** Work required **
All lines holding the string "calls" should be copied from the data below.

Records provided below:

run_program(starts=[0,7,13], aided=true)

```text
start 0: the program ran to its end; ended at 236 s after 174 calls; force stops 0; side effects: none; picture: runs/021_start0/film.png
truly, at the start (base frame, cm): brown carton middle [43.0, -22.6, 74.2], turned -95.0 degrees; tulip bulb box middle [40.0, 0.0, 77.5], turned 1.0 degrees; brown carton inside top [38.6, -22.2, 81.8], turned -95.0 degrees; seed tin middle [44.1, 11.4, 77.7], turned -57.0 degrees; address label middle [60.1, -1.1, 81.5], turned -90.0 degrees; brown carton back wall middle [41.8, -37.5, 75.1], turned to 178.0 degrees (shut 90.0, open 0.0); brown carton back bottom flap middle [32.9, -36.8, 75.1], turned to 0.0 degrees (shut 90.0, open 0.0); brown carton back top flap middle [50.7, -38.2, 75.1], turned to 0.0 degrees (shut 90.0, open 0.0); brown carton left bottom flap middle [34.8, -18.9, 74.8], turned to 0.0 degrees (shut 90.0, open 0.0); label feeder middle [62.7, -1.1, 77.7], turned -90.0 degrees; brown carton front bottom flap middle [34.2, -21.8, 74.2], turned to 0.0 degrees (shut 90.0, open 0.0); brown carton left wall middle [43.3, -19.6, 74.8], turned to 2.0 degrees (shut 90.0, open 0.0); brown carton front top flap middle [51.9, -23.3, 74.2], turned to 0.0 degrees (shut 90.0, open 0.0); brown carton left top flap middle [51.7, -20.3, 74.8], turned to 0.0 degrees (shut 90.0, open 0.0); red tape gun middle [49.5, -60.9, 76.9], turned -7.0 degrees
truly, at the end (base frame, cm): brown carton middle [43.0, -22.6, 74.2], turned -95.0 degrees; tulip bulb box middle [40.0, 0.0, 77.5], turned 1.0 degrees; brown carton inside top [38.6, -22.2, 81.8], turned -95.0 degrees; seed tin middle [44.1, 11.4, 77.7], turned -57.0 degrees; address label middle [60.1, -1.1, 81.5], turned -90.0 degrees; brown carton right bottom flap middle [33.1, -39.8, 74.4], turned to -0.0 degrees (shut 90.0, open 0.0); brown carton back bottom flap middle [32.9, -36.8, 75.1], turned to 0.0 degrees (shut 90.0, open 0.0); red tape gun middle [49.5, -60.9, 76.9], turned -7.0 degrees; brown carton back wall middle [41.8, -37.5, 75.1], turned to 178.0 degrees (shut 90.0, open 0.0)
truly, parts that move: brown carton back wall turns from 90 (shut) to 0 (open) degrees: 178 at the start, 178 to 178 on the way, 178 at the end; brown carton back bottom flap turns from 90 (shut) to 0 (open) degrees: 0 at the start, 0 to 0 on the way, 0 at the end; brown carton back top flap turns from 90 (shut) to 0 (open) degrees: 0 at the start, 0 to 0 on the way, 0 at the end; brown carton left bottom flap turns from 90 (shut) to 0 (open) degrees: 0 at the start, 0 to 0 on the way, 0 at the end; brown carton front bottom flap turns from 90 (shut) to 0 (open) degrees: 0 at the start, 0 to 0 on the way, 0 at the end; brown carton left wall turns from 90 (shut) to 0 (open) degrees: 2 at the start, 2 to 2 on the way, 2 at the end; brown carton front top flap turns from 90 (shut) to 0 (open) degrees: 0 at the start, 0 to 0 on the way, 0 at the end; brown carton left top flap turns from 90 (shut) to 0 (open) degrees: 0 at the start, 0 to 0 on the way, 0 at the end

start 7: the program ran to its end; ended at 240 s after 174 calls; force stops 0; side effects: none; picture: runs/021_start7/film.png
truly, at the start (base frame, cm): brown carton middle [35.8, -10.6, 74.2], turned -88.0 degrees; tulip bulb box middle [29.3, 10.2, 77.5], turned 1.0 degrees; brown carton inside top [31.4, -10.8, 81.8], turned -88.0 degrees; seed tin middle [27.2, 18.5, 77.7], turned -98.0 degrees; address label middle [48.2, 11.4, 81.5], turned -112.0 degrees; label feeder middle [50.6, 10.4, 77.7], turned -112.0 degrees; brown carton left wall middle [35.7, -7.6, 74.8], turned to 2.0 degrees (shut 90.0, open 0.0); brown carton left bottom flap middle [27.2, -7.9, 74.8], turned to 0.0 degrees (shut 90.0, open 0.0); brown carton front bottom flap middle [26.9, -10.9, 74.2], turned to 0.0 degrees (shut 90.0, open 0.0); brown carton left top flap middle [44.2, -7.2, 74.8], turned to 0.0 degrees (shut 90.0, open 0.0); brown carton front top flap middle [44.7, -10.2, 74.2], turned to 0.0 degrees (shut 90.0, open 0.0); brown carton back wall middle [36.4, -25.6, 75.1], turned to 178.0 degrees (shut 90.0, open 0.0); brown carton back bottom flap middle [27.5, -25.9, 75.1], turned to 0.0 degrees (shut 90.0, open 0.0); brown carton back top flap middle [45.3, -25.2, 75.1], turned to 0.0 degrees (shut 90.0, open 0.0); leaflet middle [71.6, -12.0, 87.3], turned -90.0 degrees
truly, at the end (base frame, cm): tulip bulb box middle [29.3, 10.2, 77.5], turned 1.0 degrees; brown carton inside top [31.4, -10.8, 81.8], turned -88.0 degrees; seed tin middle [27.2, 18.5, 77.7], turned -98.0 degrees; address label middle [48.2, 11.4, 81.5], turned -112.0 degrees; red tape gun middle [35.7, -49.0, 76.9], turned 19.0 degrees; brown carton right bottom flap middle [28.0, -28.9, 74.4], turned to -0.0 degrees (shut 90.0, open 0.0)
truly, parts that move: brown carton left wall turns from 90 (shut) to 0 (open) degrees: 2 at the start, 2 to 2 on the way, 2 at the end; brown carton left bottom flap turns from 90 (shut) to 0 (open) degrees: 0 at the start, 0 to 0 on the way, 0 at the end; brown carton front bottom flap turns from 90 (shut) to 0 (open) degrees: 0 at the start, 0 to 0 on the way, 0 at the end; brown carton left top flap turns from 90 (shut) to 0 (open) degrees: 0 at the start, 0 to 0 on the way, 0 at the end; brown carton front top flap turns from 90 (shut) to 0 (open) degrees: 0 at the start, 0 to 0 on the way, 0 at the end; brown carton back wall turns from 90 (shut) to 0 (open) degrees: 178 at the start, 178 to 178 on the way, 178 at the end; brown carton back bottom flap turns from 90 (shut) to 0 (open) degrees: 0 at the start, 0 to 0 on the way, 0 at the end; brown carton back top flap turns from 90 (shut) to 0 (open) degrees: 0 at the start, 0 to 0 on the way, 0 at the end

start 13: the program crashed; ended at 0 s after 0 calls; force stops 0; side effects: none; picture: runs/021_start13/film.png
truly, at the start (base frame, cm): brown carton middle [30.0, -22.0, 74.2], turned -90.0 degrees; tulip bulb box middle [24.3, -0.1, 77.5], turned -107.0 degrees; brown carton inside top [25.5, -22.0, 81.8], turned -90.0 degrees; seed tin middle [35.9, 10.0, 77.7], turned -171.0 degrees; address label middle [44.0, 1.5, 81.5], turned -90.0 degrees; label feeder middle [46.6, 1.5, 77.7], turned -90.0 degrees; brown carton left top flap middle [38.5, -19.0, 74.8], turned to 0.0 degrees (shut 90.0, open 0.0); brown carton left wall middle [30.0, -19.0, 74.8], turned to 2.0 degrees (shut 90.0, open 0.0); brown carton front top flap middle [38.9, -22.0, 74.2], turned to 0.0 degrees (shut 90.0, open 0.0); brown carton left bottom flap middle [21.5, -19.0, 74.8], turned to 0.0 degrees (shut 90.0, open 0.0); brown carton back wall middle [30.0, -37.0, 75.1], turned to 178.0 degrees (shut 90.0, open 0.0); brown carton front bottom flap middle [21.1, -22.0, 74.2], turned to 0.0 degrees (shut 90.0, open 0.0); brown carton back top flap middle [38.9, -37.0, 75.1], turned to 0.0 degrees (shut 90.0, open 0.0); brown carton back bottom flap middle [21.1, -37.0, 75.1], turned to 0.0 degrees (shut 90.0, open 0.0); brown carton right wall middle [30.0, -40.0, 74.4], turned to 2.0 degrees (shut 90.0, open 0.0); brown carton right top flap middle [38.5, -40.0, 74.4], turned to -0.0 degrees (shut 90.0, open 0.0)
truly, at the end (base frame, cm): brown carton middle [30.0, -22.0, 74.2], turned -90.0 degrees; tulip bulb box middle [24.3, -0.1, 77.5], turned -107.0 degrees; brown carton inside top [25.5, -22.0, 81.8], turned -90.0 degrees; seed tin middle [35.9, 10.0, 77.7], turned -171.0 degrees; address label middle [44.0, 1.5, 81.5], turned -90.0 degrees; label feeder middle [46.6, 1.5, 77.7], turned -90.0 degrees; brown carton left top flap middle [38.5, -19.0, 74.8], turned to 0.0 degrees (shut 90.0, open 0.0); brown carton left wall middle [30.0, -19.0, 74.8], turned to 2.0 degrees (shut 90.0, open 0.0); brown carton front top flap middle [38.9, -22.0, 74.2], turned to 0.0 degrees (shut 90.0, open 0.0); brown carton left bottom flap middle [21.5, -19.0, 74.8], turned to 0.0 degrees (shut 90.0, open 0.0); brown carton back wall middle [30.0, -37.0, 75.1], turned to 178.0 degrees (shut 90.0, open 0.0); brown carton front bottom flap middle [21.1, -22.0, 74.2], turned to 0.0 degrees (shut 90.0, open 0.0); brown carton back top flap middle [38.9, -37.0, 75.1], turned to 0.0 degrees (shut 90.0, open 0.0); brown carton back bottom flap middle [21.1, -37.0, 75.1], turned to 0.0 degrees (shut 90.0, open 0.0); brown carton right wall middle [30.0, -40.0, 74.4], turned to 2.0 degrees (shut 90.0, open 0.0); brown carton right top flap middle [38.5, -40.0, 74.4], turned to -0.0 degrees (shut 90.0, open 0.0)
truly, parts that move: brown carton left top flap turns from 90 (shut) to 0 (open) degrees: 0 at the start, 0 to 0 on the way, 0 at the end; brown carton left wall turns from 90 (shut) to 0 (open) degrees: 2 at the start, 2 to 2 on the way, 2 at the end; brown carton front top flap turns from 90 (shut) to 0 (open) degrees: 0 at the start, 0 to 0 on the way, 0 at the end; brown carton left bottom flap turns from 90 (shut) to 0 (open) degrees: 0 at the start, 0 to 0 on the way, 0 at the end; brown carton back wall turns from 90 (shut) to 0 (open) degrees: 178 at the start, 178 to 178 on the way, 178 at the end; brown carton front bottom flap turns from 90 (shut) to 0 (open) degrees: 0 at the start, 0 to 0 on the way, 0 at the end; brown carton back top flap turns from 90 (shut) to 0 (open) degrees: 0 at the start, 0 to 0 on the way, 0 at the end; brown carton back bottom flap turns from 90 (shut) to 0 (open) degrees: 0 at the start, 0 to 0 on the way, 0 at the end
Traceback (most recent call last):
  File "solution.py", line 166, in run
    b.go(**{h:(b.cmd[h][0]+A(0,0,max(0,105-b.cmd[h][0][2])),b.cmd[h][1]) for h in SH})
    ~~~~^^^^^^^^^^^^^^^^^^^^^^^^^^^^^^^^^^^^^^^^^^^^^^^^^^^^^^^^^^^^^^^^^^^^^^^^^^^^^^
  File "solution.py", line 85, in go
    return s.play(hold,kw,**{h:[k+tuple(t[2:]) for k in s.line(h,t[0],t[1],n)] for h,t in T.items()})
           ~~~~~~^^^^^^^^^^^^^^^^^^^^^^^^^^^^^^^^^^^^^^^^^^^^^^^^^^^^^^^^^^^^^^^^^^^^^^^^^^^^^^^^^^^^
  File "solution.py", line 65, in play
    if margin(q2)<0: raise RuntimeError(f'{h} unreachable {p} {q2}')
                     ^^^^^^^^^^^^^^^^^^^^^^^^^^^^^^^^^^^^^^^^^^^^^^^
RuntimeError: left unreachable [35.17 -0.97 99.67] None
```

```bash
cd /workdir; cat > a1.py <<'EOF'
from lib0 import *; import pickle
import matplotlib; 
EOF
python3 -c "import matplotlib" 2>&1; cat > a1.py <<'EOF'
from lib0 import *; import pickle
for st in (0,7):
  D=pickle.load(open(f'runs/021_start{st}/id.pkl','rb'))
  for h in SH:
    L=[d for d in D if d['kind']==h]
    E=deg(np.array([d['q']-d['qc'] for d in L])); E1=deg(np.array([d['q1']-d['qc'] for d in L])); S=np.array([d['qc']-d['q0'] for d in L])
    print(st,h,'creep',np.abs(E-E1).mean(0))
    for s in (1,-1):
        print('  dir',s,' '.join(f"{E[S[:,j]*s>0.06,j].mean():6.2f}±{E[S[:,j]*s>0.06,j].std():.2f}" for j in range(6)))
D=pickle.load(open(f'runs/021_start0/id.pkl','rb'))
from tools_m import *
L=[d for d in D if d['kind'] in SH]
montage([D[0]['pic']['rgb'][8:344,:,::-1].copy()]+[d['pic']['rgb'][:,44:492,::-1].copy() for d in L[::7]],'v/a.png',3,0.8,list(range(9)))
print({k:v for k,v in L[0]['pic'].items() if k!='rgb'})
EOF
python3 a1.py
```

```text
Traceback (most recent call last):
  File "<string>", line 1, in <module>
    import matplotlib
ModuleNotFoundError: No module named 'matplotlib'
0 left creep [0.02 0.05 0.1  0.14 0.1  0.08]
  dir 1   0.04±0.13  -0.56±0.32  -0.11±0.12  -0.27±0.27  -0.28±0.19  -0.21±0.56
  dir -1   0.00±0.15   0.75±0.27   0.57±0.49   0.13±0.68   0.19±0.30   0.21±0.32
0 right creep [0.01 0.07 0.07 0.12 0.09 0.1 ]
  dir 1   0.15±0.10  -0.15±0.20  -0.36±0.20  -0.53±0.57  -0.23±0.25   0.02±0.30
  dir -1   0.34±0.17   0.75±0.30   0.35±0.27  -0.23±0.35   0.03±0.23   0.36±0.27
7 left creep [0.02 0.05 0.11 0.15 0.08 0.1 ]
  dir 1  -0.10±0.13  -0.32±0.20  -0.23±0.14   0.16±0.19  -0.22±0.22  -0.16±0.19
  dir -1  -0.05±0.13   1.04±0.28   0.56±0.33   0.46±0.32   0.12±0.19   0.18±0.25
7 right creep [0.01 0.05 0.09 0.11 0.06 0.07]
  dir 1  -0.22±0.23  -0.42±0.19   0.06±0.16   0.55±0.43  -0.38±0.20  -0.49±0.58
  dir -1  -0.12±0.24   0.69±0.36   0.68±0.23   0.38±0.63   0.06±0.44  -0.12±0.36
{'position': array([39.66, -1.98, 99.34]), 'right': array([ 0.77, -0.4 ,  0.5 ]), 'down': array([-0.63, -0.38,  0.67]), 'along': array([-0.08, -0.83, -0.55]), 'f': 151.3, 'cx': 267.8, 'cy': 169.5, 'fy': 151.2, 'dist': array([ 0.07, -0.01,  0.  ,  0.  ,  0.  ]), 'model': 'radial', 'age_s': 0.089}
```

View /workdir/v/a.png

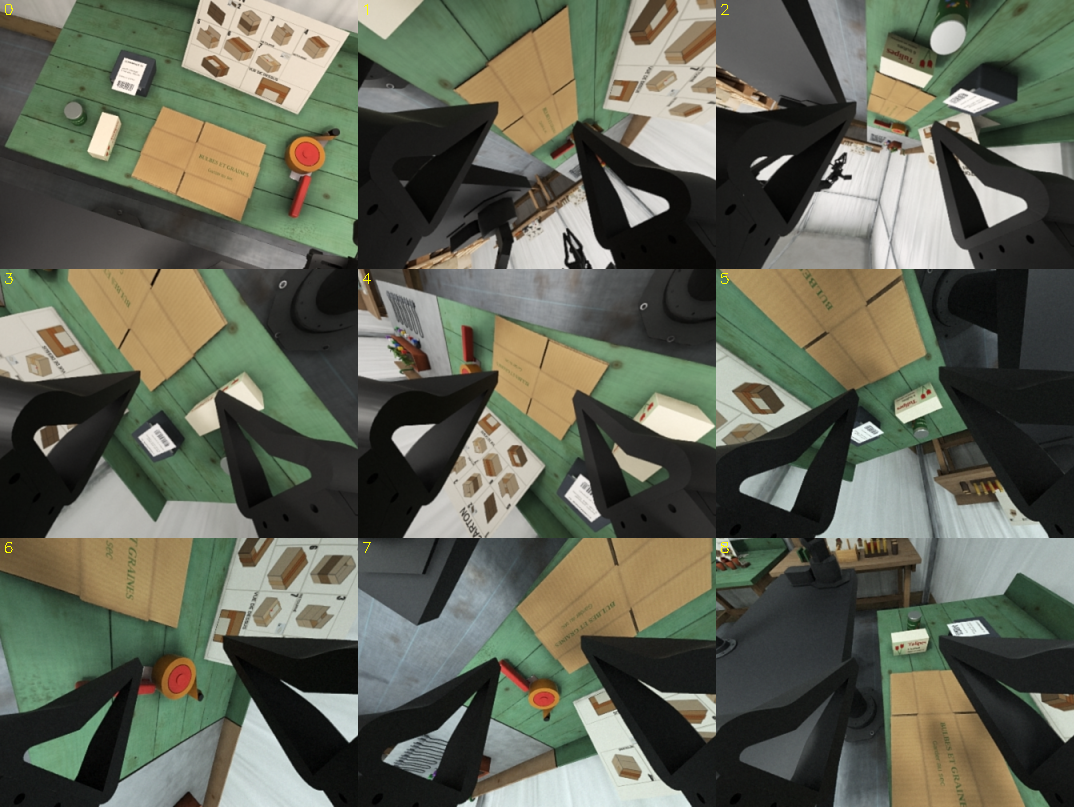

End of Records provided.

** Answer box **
start 0: the program ran to its end; ended at 236 s after 174 calls; force stops 0; side effects: none; picture: runs/021_start0/film.png
start 7: the program ran to its end; ended at 240 s after 174 calls; force stops 0; side effects: none; picture: runs/021_start7/film.png
start 13: the program crashed; ended at 0 s after 0 calls; force stops 0; side effects: none; picture: runs/021_start13/film.png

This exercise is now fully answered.